История семеновская кончилась тем, что на место Шварца назначен полковым командиром Бистром-Егерский. Первый батальон останется здесь в крепости, другой послан в Кронштадт, а третий – в Свеаборг и Шлиссельбург, где и будут ожидать решения государя, как с ними поступить. Офицеры с ними посланы. Они вышли отсюда как в обыкновенный поход, без конвоя, в порядке, без всякого сопротивления и без шума, только без оружия. Иной точно не было причины возмущению, как неудовольствие на Шварца. Его бы верно убили, если бы в первую минуту им попался. В городе и в других полках все было совершенно спокойно, так что в городе многие и не знают о происшествии.
Обе императрицы переехали совсем в город. Первый батальон Семеновского полка остается в здешней крепости до разрешения государя, к коему отправлен, кроме фельдъегеря, вчера адъютант Васильчикова Чедаев. Кабы да скорее зимний путь! Тут бы и дилижансы наши пустились в ход. Охотников ехать много, и мне кажется, пойдет дело на лад, особливо зимой. Экипажи прекрасные и очень покойны; проводники выбраны из людей с прекрасными аттестатами, все почти из отставных военных офицеров, на станциях лошади всегда будут готовы, как под почты. Чего лучше? За 95 и за 55 рублей можно доехать до Москвы без всяких хлопот на станциях и в определенное скорое время.
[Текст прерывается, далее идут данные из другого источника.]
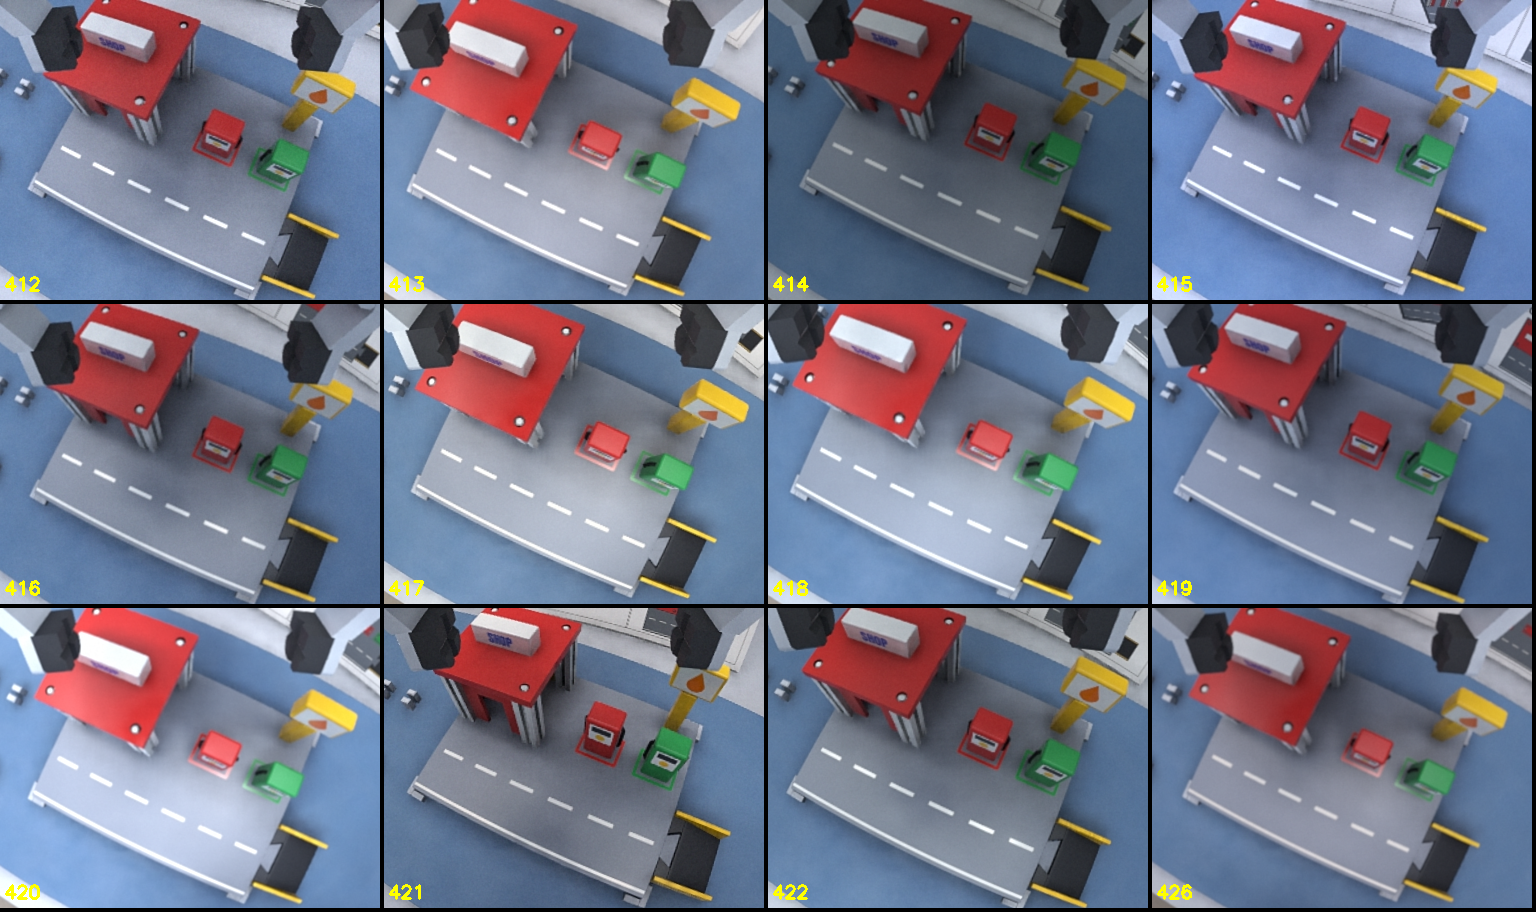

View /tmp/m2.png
А если по этому тракту хорошо пойдет, так заведутся дилижансы, вероятно, и по другим, а особливо по Рижскому, где много ездит купечества, конторщиков, артельщиков. Пароход в Кронштадте показывает, как подобное публичное заведение полезно и прибыльно, коль скоро к нему привыкнут и получат доверенность. Сначала мало было охотников, а теперь редко когда пароход не наполнен.
Стало, государь был доволен в Варшаве; по правде сказать (я сам его видел), войско польское удивительно во всех отношениях. Раутенштраух умрет от радости. То-то будет примеривать ленту и носить с кокетством; перещеголяет молодого Кутайсова, который шесть месяцев дулся на сенатора Багратиона за то, что он (думая ему угодить) отшпилил булавку, державшую со многим другим ленту в позиции, угодной сиятельнейшему графу.
Как поразила меня смерть бедной Юсуповой! Кровь с молоком, молода, богата, все не помогло! Бедная эта Юсупова не могла ни одного раза родить, бывши 4 или 5 раз брюхатою. Может быть, и подлинно виноваты были акушеры. Это срам! Нет их хороших в обеих столицах. Лучше убавить докторов, да завести парочку хороших акушеров. Жаль, жаль бедную Юсупову! Еще не Саблукова ли кинулась в Неву от жестокостей Тургенева, еще не он ли вытащил ее из воды багром? У нас, кинувшись в Яузу, можно замараться, а утопиться – никогда.
Неужели королеву Английскую оправдают? Чего доброго, радикальные возведут на престол Бергами. И у нас есть удалой Варфоломей мусье Боголюбов, а этот Варфоломей еще удалее нашего: не откажется ни от чего. Сицилийское дело кончилось хорошо. Сицилия столь разнствует от Неаполя всем, что ей нужна особенная конституция, а независимость ей будет независимость вроде польской – на словах, а не на деле. Я люблю очень, что этот головорез Али-паша хотел тоже дать конституцию Албании; кажется, он кончит еще хуже Наполеона. Как он не уберется куда-нибудь! Но, видно, отливаются волку лютому слезы горькие!
Статья наша очень кстати попала в «Сын Отечества». Она подлинно интересна. Теперь штурмую я «С.-Мавру». Ее берет наш Сенявин, бывший тогда капитаном. Это дает мне повод делать размышление об этом достойном лице; я приглашаю читателей себе «Записками» Броневского, в коих Сенявин является на поприще пространнейшем, достойном великого его духа, способностей и славы русского флага.
Меня очень приятно заняла и насмешила антикритика на Воейкова, разбиравшего поэму молодого Пушкина. Писано чрезвычайно остро и колко до жестокости. Насмешники возьмут сторону Кривцова, я не думал, что он так силен, он очень даже прекрасно рассуждает о литературе русской. Кажется, Воейков будет довольно умен, чтобы молчать и сим прекратить бой, конечно, неравный. Я читал жене, и она смеялась, как и я. Пришли нам поэму «Руслана», ежели она напечатана; я ее не читал еще.
Ну, поспевает восьмое чудо в свете! Евсей пишет, что в воскресенье не будет уже работника ни одного в доме, что все кончится к этому дню. Итак, в субботу мы отправляемся в Москву, куда сегодня посылаем обоз последний. Атакуют меня со счетами, страшно подумать!